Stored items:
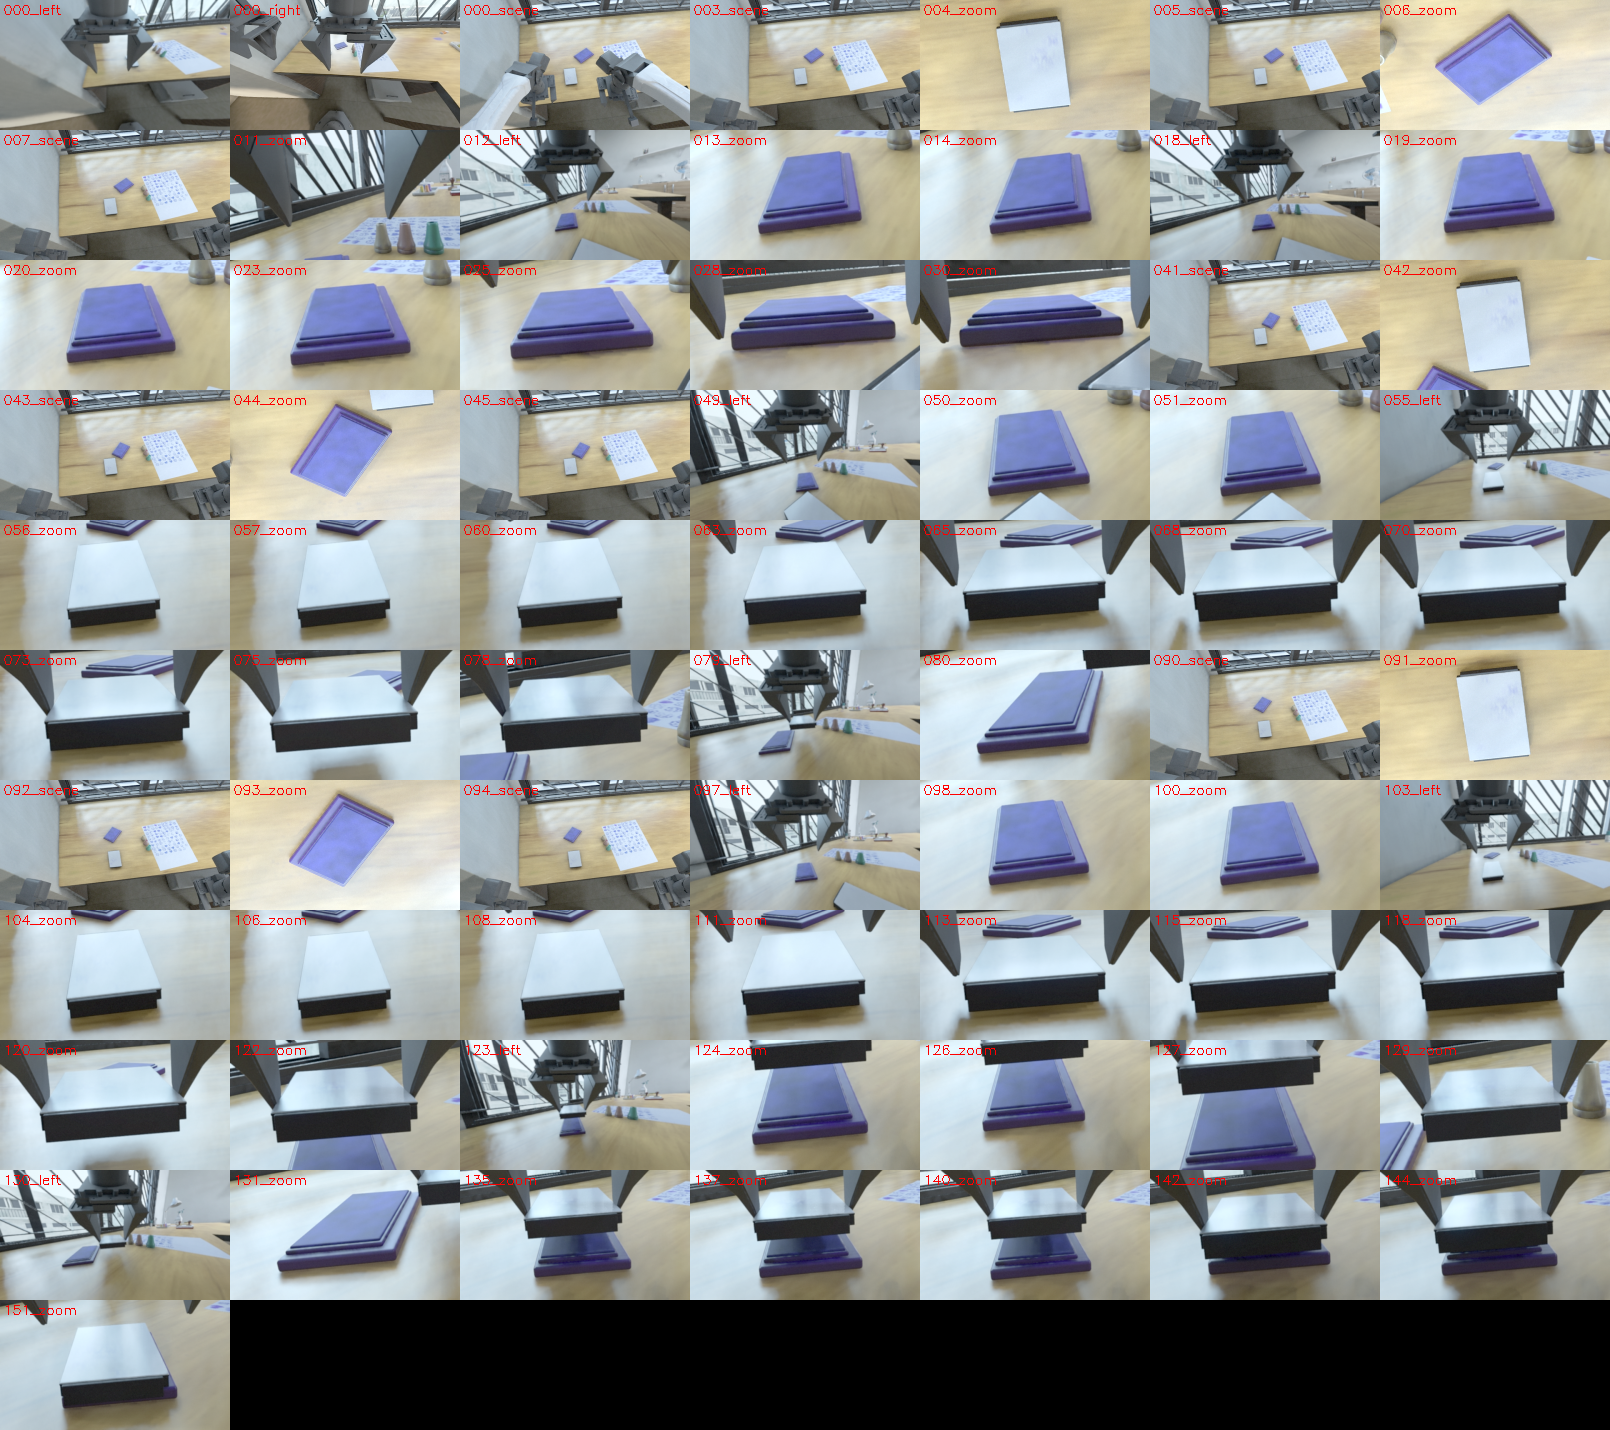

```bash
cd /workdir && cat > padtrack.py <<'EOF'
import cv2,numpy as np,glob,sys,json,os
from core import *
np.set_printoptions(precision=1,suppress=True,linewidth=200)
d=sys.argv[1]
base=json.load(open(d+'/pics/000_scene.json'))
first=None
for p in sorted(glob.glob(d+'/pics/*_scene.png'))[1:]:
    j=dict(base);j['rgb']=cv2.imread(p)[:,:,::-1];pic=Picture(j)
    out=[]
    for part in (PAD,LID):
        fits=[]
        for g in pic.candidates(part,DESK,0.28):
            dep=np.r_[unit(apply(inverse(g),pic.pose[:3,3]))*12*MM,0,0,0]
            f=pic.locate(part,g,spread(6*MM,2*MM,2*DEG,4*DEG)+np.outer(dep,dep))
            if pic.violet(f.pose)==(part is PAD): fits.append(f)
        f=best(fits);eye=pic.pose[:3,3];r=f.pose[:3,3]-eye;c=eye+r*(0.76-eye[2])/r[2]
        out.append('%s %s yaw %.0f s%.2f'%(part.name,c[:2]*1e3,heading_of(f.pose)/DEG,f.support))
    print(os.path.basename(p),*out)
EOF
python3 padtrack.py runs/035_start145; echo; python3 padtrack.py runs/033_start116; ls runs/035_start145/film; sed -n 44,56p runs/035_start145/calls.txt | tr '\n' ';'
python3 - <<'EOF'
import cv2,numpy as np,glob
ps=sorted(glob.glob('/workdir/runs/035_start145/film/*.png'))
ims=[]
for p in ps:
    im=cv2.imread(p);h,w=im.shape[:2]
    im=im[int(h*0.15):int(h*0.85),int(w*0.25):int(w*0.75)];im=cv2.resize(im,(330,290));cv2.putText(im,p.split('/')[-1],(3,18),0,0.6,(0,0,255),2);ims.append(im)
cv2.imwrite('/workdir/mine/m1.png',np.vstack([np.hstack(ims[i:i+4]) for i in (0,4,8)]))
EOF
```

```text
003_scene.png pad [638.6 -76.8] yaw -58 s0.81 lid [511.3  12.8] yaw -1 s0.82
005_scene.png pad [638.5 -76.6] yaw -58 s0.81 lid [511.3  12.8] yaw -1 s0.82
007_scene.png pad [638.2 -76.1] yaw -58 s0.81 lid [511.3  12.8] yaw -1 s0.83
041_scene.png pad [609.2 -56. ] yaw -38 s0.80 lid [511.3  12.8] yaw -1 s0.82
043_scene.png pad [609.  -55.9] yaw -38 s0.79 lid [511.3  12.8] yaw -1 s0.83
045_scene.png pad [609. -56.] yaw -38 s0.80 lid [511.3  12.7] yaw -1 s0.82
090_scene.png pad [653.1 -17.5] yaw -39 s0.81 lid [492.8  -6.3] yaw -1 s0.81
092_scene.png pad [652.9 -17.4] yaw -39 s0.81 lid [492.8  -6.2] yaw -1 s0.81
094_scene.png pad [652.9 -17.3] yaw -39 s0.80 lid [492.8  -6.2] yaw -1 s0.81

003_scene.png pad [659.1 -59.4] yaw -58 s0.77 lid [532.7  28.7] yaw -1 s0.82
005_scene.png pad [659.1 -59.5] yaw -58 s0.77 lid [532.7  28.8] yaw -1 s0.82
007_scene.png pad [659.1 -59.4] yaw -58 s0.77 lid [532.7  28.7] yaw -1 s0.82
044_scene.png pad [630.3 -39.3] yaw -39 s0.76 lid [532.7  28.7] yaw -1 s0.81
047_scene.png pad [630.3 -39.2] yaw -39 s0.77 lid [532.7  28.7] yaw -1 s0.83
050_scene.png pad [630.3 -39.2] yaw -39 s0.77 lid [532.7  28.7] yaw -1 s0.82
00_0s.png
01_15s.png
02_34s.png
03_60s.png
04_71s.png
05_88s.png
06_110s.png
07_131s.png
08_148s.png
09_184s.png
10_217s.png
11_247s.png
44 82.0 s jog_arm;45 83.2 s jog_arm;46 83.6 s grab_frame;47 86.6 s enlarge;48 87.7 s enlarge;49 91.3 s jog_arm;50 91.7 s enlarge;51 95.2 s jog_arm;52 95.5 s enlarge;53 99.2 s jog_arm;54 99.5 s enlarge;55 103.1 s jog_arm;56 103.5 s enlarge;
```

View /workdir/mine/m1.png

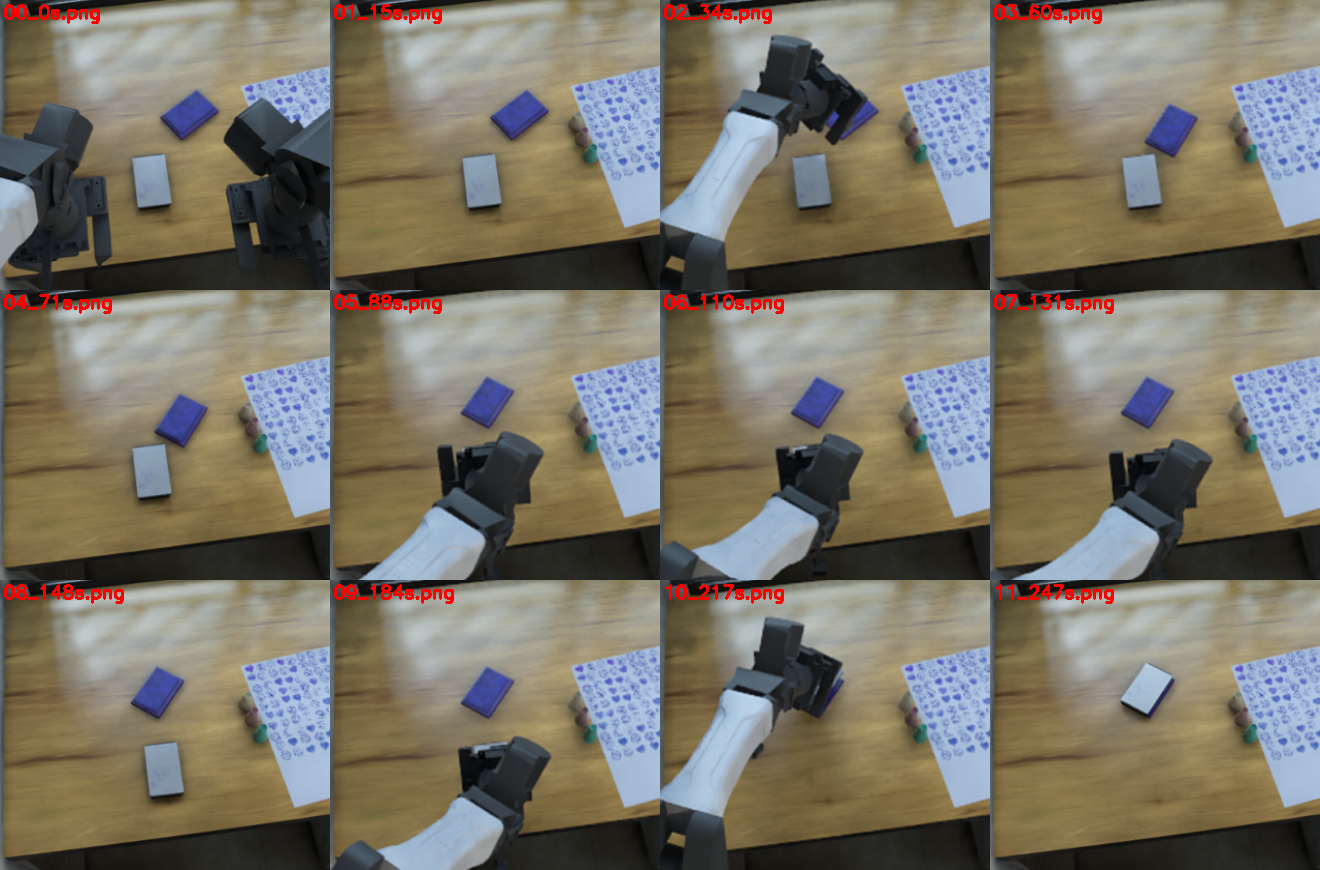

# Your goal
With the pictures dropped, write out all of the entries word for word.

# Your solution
```bash
cd /workdir && cat > padtrack.py <<'EOF'
import cv2,numpy as np,glob,sys,json,os
from core import *
np.set_printoptions(precision=1,suppress=True,linewidth=200)
d=sys.argv[1]
base=json.load(open(d+'/pics/000_scene.json'))
first=None
for p in sorted(glob.glob(d+'/pics/*_scene.png'))[1:]:
    j=dict(base);j['rgb']=cv2.imread(p)[:,:,::-1];pic=Picture(j)
    out=[]
    for part in (PAD,LID):
        fits=[]
        for g in pic.candidates(part,DESK,0.28):
            dep=np.r_[unit(apply(inverse(g),pic.pose[:3,3]))*12*MM,0,0,0]
            f=pic.locate(part,g,spread(6*MM,2*MM,2*DEG,4*DEG)+np.outer(dep,dep))
            if pic.violet(f.pose)==(part is PAD): fits.append(f)
        f=best(fits);eye=pic.pose[:3,3];r=f.pose[:3,3]-eye;c=eye+r*(0.76-eye[2])/r[2]
        out.append('%s %s yaw %.0f s%.2f'%(part.name,c[:2]*1e3,heading_of(f.pose)/DEG,f.support))
    print(os.path.basename(p),*out)
EOF
python3 padtrack.py runs/035_start145; echo; python3 padtrack.py runs/033_start116; ls runs/035_start145/film; sed -n 44,56p runs/035_start145/calls.txt | tr '\n' ';'
python3 - <<'EOF'
import cv2,numpy as np,glob
ps=sorted(glob.glob('/workdir/runs/035_start145/film/*.png'))
ims=[]
for p in ps:
    im=cv2.imread(p);h,w=im.shape[:2]
    im=im[int(h*0.15):int(h*0.85),int(w*0.25):int(w*0.75)];im=cv2.resize(im,(330,290));cv2.putText(im,p.split('/')[-1],(3,18),0,0.6,(0,0,255),2);ims.append(im)
cv2.imwrite('/workdir/mine/m1.png',np.vstack([np.hstack(ims[i:i+4]) for i in (0,4,8)]))
EOF
```

```text
003_scene.png pad [638.6 -76.8] yaw -58 s0.81 lid [511.3  12.8] yaw -1 s0.82
005_scene.png pad [638.5 -76.6] yaw -58 s0.81 lid [511.3  12.8] yaw -1 s0.82
007_scene.png pad [638.2 -76.1] yaw -58 s0.81 lid [511.3  12.8] yaw -1 s0.83
041_scene.png pad [609.2 -56. ] yaw -38 s0.80 lid [511.3  12.8] yaw -1 s0.82
043_scene.png pad [609.  -55.9] yaw -38 s0.79 lid [511.3  12.8] yaw -1 s0.83
045_scene.png pad [609. -56.] yaw -38 s0.80 lid [511.3  12.7] yaw -1 s0.82
090_scene.png pad [653.1 -17.5] yaw -39 s0.81 lid [492.8  -6.3] yaw -1 s0.81
092_scene.png pad [652.9 -17.4] yaw -39 s0.81 lid [492.8  -6.2] yaw -1 s0.81
094_scene.png pad [652.9 -17.3] yaw -39 s0.80 lid [492.8  -6.2] yaw -1 s0.81

003_scene.png pad [659.1 -59.4] yaw -58 s0.77 lid [532.7  28.7] yaw -1 s0.82
005_scene.png pad [659.1 -59.5] yaw -58 s0.77 lid [532.7  28.8] yaw -1 s0.82
007_scene.png pad [659.1 -59.4] yaw -58 s0.77 lid [532.7  28.7] yaw -1 s0.82
044_scene.png pad [630.3 -39.3] yaw -39 s0.76 lid [532.7  28.7] yaw -1 s0.81
047_scene.png pad [630.3 -39.2] yaw -39 s0.77 lid [532.7  28.7] yaw -1 s0.83
050_scene.png pad [630.3 -39.2] yaw -39 s0.77 lid [532.7  28.7] yaw -1 s0.82
00_0s.png
01_15s.png
02_34s.png
03_60s.png
04_71s.png
05_88s.png
06_110s.png
07_131s.png
08_148s.png
09_184s.png
10_217s.png
11_247s.png
44 82.0 s jog_arm;45 83.2 s jog_arm;46 83.6 s grab_frame;47 86.6 s enlarge;48 87.7 s enlarge;49 91.3 s jog_arm;50 91.7 s enlarge;51 95.2 s jog_arm;52 95.5 s enlarge;53 99.2 s jog_arm;54 99.5 s enlarge;55 103.1 s jog_arm;56 103.5 s enlarge;
```

View /workdir/mine/m1.png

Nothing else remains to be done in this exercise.